Down through the decades, Wrigley became a global force in gum,.  Employment at the factory peaked at 1,700 in the 1960's, but even as late as 2001, the CMD plant was still the company's largest, with a thousand employees working in three shifts turning out 30,000 cases of gum a day.  Reported the Sun-Times' Sandra Guy:
The lumps of gooey stuff drop onto conveyor belts that seem to endlessly move the gum through the stainless steel and white lab-like environment inside the six-story plant. The all-synthetic gum base is heated, matched with the appropriate flavor, spiked with a high-intensity sweetener, pushed onto a palleted merry-go-round and cooled to 72 degrees Fahrenheit.
 By that time, the company was being run by the 37-year-old great-grandson of William Wrigley, Jr, strangely enough, also named William Wrigley, Jr.  Wrigley had lost big with $17 million investment in Flip Flipkowski's high-tech incubator company Divine, Inc, which burned through a billion dollars in cash by the time the dot.com bubble burst.  Flipkowski has lined up $14 million in city subsidies for a corporate headquarters at the Northwest corner of Goose Island.  He never collected, but the city then offered a $15 million tax subsidy for Wrigley to take over and develop the site.
The result was Wrigley's Global Innovation Center, a 193,000 square-foot, $45,000,000 facility designed by Gyo Obata leading a team from HOK.  The complex, which was certified LEEDgold in 2009,  including a 40,000 square foot pilot plant for testing manufacturing processes, and a main building centered by a winter garden covered by a glass tension cabled ceiling with 540 individual panels, and 25 different species of plants from four continents, a representation of Wrigley's global reach. "This building," said Wrigley,  "is a physical representation of our aspirations."

But not for long.

When the new Innovation Center and its $14 million in city subsidies were announced in 2002, then Mayor Richard M. Daley stressed that Wrigley had assured him the 35th street plant and its jobs would not be threatened by the new facility, and he was going to get it in writing.  "We're still working on all of that," his then Planning and Development Commissioner Alica Berg told the Sun-Times, " but it's my understanding that it's their intention to expand their manufacturing into the space that their innovations center would be vacating."
Daley never got that promise in writing, and one month after the opening of the Global Innovation Center, Wrigley announced they were closing the south side plant in December of that year.  225 employees moved over to the Goose Island facility; the rest lost their jobs.  "While this is a difficult decision for me personally, we would not be making this choice if we did not believe that this change was absolutely necessary for the long-term vitality of our company," said Bill Wrigley Jr.  "We value our deep roots in the city of Chicago, even as our business and our workforce continue to change," he said in a statement.

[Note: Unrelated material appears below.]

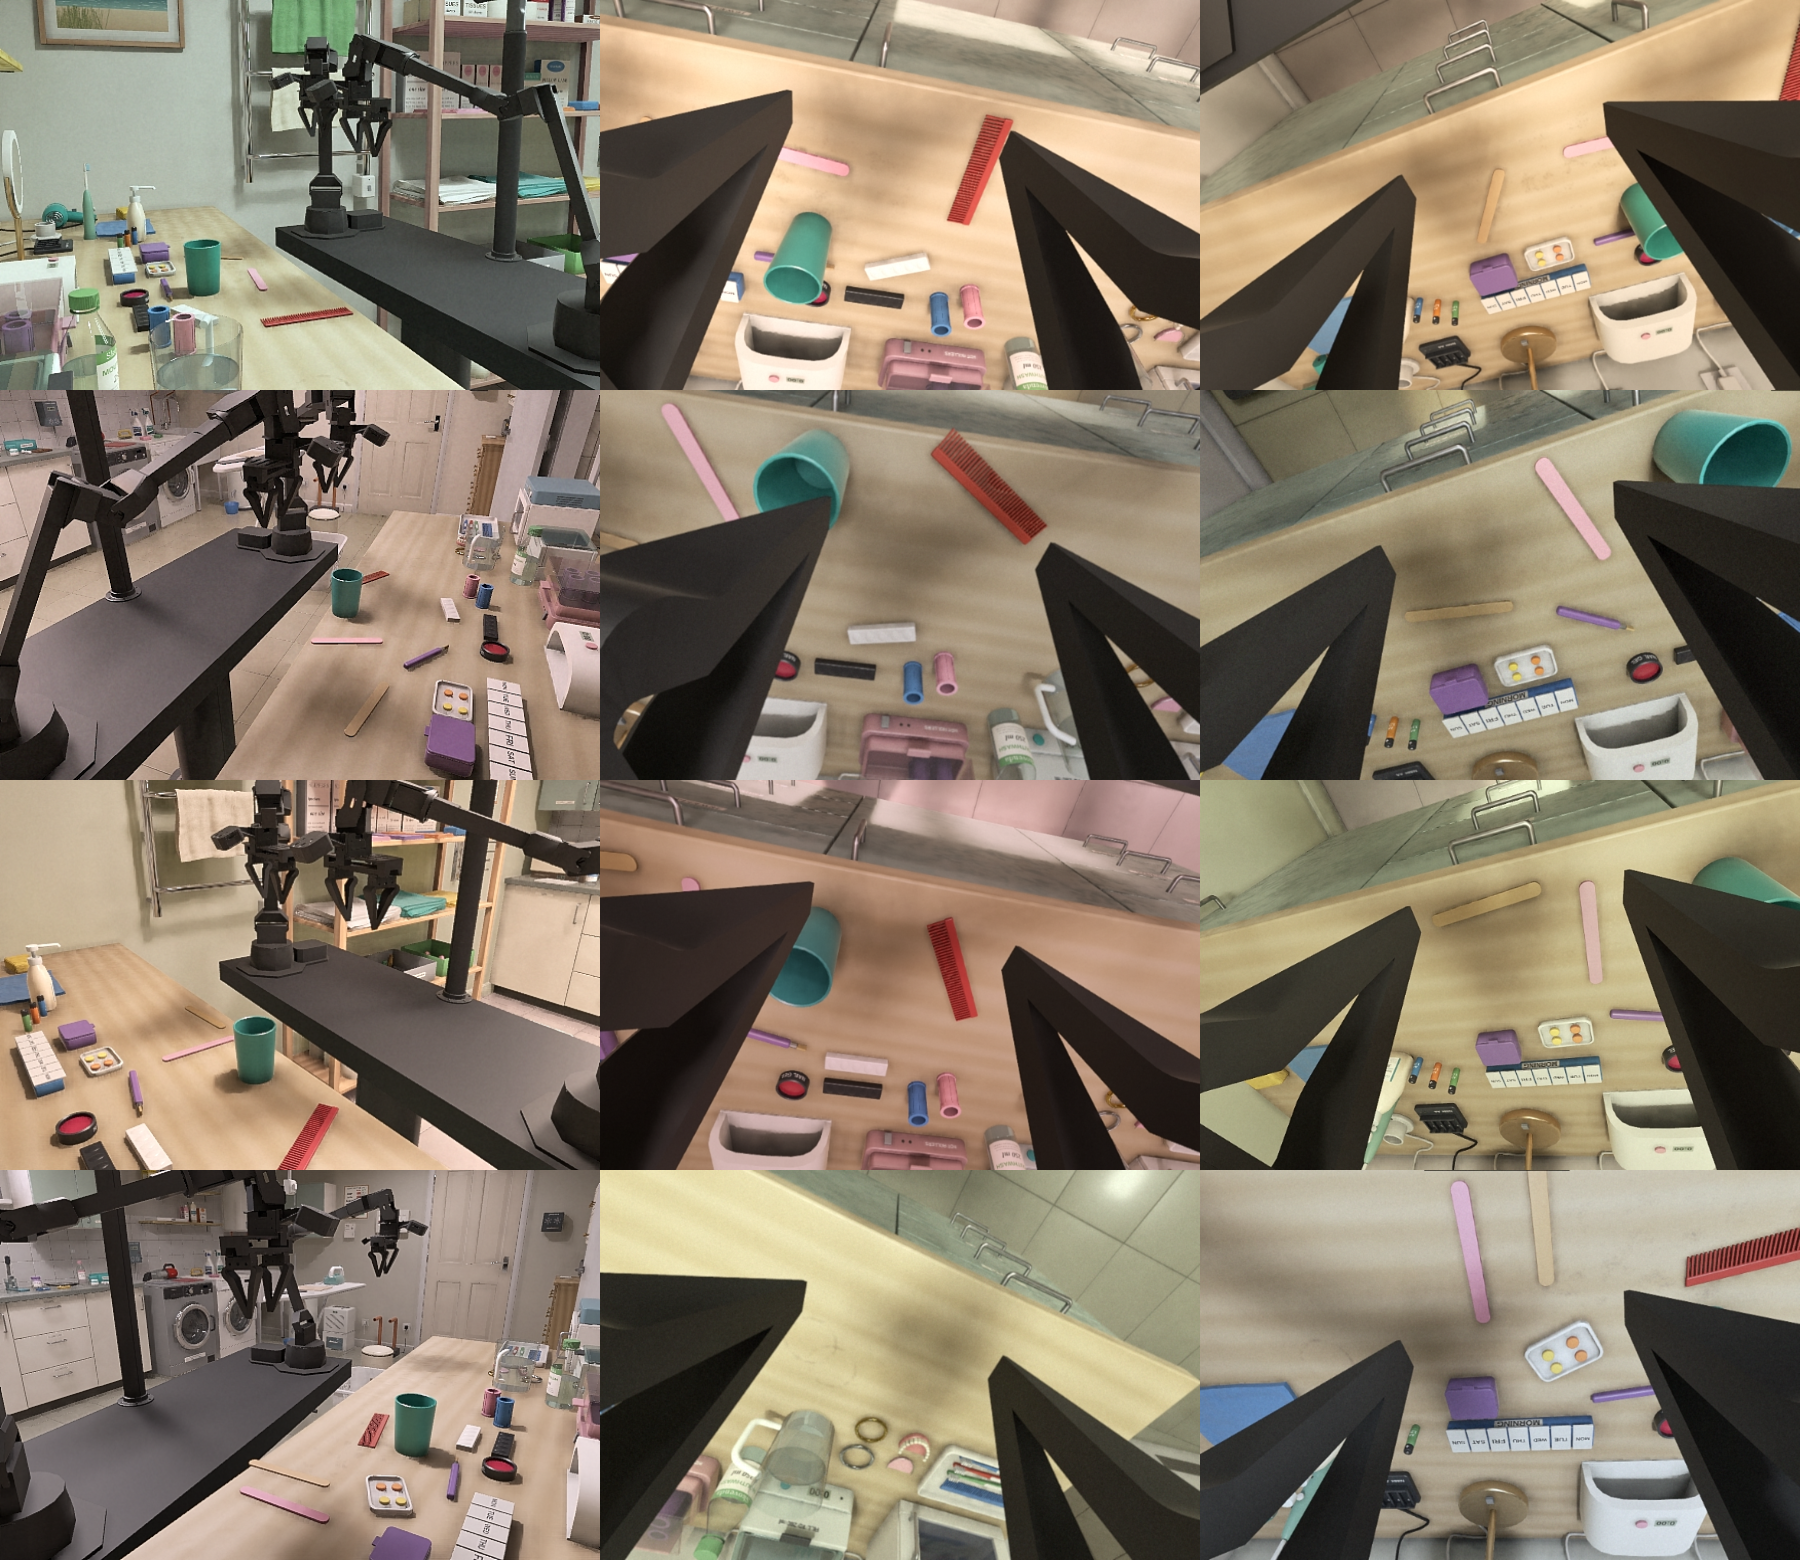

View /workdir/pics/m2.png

The remaining 600 workers were shifted, offered early retirement , or laid off.   In 2002,  the same year the Goose Island facility was announced, Wrigley failed in a takeover of Hershey Foods, in what turned out to be its last chance to keep large enough to compete globally.  In 2008, the Wrigley Company was acquired by international behemoth Mars.  In January, 2010, William Wrigley, Jr., himself, was gone. For the first time in its century-long history, a Wrigley was no longer running the company  In 2011, Mars dumped another 100 workers and announced its intentions to sell off the Michigan Avenue headquarters, shifting the last employees to the Goose Island facility, now the last remnant of a company that once helped define Chicago.
In 2009, Wrigley hired CB Richard Ellis to sell off the 1.3 million square-foot, 30 acre complex. For nearly three years, there were no takers, until this week.  David Roeder is reporting in the Sun-Times that the original asking price was about $19 million, but the actual sale price wound up being closer to 5. What was once one of the manufacturing powerhouses of Chicago is essentially being sold for scrap.